Vorschläge nur handschriftlich
Bloß keine E-Mails! Wer einen Kandidaten für den Nobelpreis ins Rennen schickt, muss höchst pingelige Regeln beachten.
Stockholm. "Beim Nobelpreis sind wir altmodisch", seufzt Astrid Gräslund halb verlegen, halb verliebt: "Unsere Formulare lassen sich nur mit der Hand ausfüllen. Man muss sie mit der Post zurückschicken, Mails nehmen wir nicht an." Durch hunderte handschriftliche Vorschläge mit (kurzer!) Begründung wühlen sich die Juroren jedes Jahr, ehe Anfang Oktober ein, zwei oder höchstens drei Chemiker einen Anruf aus Stockholm bekommen.
Als "Ständige Sekretärin" des Chemie-Komitees in Schwedens Wissenschaftsakademie managt die Professorin für Biochemie nebenberuflich das pingelig vorgeschriebene Verfahren. Am Anfang stehen jedes Jahr "Einladungen" an 2000 bis 3000 wissenschaftliche Einrichtungen und Chemie-Kapazitäten, Vorschläge für den Nobelpreis zu schicken.
Etwa 500 der Angeschriebenen antworten und schicken ihre Vorschläge. Gräslund sammelt sie in einem schön eingebundenen und total geheimen "Roten Buch": "Das ist groß und dick. Wir haben einige hundert Kandidaten, aber natürlich tauchen die meisten Namen ja immer wieder auf", berichtet Gräslund und lächelt nur müde auf die Frage, ob man es mal anschauen dürfe.

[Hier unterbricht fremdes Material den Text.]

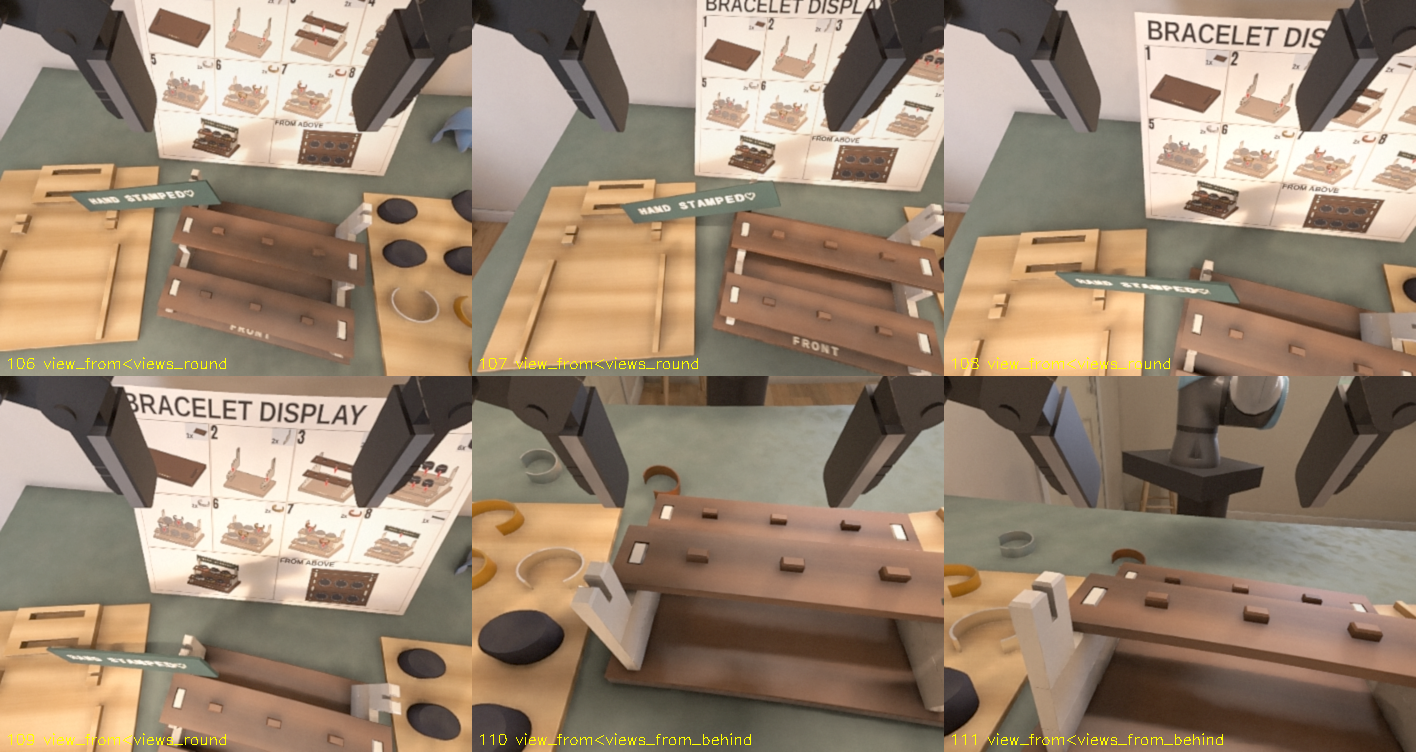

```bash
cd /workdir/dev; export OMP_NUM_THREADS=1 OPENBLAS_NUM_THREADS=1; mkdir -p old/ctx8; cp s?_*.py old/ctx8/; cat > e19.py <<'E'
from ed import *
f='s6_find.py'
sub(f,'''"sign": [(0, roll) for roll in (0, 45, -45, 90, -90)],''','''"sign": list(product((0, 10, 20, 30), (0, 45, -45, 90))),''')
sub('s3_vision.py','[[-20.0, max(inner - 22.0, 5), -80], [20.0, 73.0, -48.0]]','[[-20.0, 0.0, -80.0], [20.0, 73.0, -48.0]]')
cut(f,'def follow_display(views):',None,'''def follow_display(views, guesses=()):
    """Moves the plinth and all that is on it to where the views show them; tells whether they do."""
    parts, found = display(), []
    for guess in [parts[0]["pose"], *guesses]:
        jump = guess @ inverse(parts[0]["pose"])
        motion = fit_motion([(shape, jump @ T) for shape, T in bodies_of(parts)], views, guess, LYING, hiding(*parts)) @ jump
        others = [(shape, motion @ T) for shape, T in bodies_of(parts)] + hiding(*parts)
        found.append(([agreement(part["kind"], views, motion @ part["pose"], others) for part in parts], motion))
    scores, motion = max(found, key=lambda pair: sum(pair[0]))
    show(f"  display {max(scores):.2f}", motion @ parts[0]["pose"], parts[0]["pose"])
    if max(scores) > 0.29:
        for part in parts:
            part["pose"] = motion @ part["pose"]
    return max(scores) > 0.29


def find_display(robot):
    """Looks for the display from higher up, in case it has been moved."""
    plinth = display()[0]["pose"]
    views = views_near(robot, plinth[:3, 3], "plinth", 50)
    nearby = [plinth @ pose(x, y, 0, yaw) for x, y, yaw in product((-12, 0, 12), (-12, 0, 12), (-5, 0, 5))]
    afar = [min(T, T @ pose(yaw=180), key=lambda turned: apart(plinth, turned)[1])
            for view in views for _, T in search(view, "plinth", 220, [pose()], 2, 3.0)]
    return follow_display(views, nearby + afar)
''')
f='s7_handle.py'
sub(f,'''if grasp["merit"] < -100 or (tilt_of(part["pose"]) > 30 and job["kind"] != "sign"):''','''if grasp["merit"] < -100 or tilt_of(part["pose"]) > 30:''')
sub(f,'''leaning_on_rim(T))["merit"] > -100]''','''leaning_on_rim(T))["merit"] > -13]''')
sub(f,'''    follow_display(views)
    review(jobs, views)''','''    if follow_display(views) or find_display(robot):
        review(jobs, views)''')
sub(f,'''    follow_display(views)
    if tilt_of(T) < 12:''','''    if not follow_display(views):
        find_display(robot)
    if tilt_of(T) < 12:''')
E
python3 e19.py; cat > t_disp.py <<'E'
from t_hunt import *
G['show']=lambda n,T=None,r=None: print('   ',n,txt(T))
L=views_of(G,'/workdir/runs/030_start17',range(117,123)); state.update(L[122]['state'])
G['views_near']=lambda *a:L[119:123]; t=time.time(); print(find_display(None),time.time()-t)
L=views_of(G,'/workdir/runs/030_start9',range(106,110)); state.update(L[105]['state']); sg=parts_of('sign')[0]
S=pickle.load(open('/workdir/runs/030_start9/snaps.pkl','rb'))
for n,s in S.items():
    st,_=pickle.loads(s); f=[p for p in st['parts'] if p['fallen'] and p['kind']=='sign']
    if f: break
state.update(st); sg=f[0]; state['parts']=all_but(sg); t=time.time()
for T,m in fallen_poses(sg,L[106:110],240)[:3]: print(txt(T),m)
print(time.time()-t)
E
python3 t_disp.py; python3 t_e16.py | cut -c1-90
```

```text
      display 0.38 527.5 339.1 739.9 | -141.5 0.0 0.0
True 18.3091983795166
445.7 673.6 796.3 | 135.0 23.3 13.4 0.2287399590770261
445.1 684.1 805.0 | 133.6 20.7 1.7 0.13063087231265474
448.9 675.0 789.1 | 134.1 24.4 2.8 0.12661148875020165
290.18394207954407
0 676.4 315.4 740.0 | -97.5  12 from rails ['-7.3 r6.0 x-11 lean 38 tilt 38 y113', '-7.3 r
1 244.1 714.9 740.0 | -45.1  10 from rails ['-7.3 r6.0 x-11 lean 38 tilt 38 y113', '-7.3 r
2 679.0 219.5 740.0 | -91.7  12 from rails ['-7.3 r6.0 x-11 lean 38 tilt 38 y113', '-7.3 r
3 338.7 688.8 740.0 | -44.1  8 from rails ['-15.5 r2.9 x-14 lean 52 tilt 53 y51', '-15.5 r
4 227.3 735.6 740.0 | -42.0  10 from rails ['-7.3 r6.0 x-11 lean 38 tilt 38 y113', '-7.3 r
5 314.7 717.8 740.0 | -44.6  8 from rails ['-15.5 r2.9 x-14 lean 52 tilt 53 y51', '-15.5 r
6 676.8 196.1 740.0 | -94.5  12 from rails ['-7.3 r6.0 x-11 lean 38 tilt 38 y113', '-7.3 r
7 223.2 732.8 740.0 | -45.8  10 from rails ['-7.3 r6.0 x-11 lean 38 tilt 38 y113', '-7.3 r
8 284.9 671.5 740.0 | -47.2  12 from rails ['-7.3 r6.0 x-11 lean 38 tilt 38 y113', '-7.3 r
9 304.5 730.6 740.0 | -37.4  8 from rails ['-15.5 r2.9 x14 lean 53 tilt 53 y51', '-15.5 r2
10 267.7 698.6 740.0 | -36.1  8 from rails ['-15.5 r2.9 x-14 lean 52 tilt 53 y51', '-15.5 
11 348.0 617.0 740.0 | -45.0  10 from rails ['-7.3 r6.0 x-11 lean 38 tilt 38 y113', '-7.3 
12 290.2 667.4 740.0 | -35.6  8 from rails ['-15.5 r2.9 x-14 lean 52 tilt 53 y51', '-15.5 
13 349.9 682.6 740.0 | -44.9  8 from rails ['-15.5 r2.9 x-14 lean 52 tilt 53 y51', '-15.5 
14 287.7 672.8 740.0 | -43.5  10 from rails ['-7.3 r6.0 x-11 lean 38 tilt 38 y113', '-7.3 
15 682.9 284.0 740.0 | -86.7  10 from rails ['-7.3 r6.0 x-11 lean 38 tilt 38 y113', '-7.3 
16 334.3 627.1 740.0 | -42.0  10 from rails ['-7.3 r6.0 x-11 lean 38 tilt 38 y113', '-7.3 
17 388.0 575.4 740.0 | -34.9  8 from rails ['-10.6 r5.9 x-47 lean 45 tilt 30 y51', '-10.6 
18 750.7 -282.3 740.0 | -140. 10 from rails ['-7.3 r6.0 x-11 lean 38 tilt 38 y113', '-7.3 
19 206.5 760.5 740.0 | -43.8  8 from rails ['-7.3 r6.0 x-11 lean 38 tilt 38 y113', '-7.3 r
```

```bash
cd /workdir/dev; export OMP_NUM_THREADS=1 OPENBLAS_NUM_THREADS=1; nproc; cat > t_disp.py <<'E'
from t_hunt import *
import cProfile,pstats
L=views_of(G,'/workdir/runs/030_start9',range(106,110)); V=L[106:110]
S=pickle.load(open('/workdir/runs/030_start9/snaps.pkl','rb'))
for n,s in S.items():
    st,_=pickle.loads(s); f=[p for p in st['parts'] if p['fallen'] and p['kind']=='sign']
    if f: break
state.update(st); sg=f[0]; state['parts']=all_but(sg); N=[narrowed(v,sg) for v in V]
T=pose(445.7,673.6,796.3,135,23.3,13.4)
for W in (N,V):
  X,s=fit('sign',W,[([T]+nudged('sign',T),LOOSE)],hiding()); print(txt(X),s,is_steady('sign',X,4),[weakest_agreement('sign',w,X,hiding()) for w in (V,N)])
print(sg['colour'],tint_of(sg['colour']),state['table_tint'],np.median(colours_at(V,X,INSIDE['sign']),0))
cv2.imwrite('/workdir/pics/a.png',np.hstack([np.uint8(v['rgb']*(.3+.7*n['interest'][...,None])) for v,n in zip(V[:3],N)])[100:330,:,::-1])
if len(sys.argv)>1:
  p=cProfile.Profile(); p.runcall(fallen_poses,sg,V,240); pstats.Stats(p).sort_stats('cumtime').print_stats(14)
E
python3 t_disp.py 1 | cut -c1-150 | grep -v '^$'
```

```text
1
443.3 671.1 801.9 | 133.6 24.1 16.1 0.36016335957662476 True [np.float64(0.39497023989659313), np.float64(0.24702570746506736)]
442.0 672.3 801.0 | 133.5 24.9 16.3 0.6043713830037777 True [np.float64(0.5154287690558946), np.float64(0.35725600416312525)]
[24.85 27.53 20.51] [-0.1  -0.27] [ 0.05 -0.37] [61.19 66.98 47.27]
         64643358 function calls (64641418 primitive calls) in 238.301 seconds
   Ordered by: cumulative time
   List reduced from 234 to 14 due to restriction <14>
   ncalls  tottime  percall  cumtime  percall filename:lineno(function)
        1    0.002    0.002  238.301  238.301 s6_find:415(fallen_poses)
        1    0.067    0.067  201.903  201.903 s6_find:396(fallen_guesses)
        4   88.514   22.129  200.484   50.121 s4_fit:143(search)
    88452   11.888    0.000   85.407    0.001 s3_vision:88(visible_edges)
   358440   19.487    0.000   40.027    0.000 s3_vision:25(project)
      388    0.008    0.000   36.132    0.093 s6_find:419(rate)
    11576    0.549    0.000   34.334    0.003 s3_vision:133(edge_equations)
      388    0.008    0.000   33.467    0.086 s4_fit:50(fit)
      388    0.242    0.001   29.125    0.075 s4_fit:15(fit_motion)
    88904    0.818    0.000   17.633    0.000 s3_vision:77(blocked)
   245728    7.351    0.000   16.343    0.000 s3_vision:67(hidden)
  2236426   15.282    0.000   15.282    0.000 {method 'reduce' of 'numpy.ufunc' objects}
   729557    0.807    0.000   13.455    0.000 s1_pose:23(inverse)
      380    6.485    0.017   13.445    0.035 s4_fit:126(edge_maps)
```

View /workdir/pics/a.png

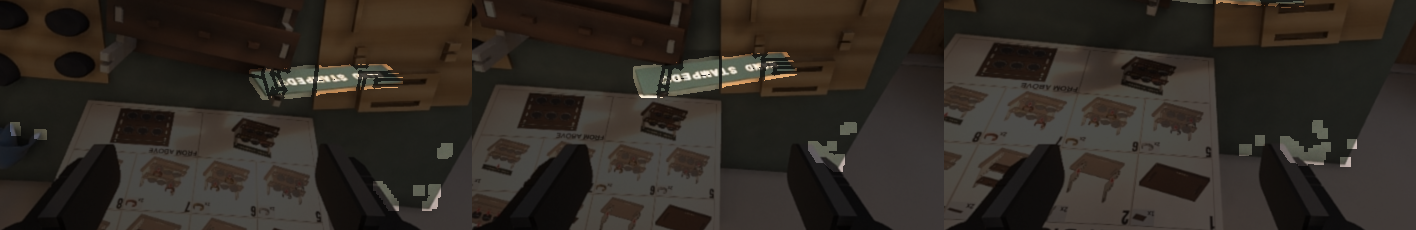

Sie selbst guckt immer wieder rein: "Man bekommt einen einzigartigen Einblick, was sich forschungsmäßig so rührt."
Mit sieben weiteren Mitgliedern im Chemie-Komitee wählt Gräslundim Frühjahr 20 bis 30 Namen im engeren Kandidatenkreis aus, für die dann Fachgutachten eingeholt werden.
Nach den Sommerferien wird die Liste weiter "zusammengekocht". "Natürlich gibt es dabei Konflikte und auch unterschiedliche Vorlieben bei uns im Komitee", gesteht die Schwedin. Sie selbst freue sich stets über einen Preis für Grundlagenforschung.
Jedes Jahr an einem Mittwoch im Oktober wird dann von über hundert meist ergrauten und meist männlichen Mitgliedern der Wissenschaftsakademie die endgültige Entscheidung gefällt. "Es ist seit 1901 einmal vorgekommen, dass die Akademie den Vorschlag des Komitees nicht angenommen hat."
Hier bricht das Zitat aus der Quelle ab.